兄の性加害のせいで結婚が破談に

 良太の事件の話は地元に知れ渡っていた。それにもかかわらず、良太やその家族を悪く言う人は少なかった。

 「良ちゃんは本当にいい子だったから。都会で悪い女性に引っかかったんでしょってみんな言ってますよ」

 良太を幼い頃から良く知るという60代の女性はそう語る。

 良太は地元の名士の家系に生まれた次男だったが、長男に障がいがあったことから、実質的な長男として両親の期待を受けて育った。妹の麻美(28歳)によれば、一家が育った環境は、男尊女卑の根深い地域だったという。麻美もまた本件の第二の被害者であり、事件の影響で結婚が破談となっていた。

 「兄の事件を聞いてやっぱりな……と思いました。地元では、女性が犠牲になることが当たり前で、性犯罪が起きても女性に責任転嫁される傾向があります。
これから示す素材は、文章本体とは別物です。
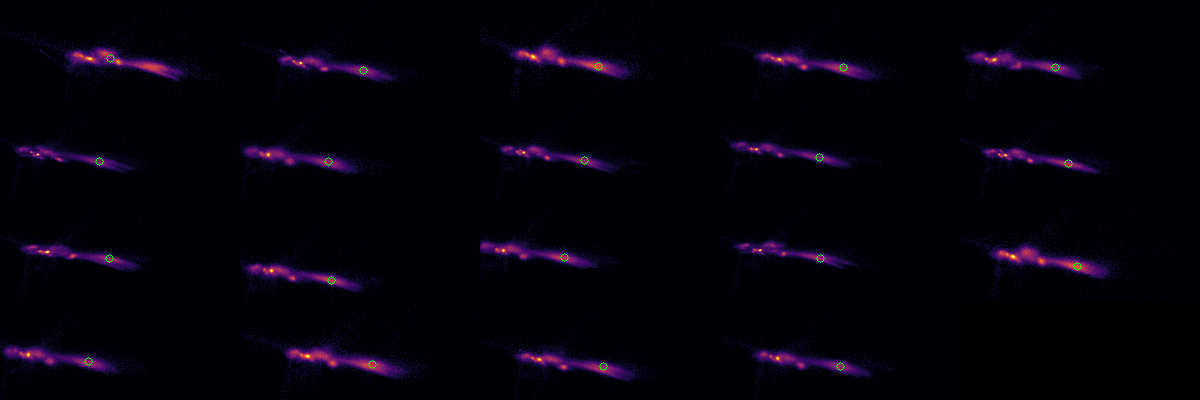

母親や親戚の女性たちも半ばそれを受け入れてしまっているような感じがあるんです」

 そんな地域に嫌気がさし、麻美は現在、東京で暮らしている。

 「今では、田舎で結婚なんてしなくて良かったと思っています」

働いたことがなくても自立した生活は見つけられる

 性加害は加害者個人だけの問題ではなく、加害行為を許容してきた家庭やコミュニティの問題でもある。妻を卑下するといった家庭内での言動は、社会生活にも表れてくる。「私が我慢さえすればいい」という問題ではなく、他人を巻き込んでさらに家族が窮地に陥る結果を招くこともあるのだ。

 確かに、働いた経験がない人が突然社会に放り出されるのは不安かもしれない。しかし、夫の事件をきっかけに仕事を見つけ、自立した生活を手に入れた女性たちも多数存在している。家族に執着するだけでなく、変化している社会にも目を向けてほしい。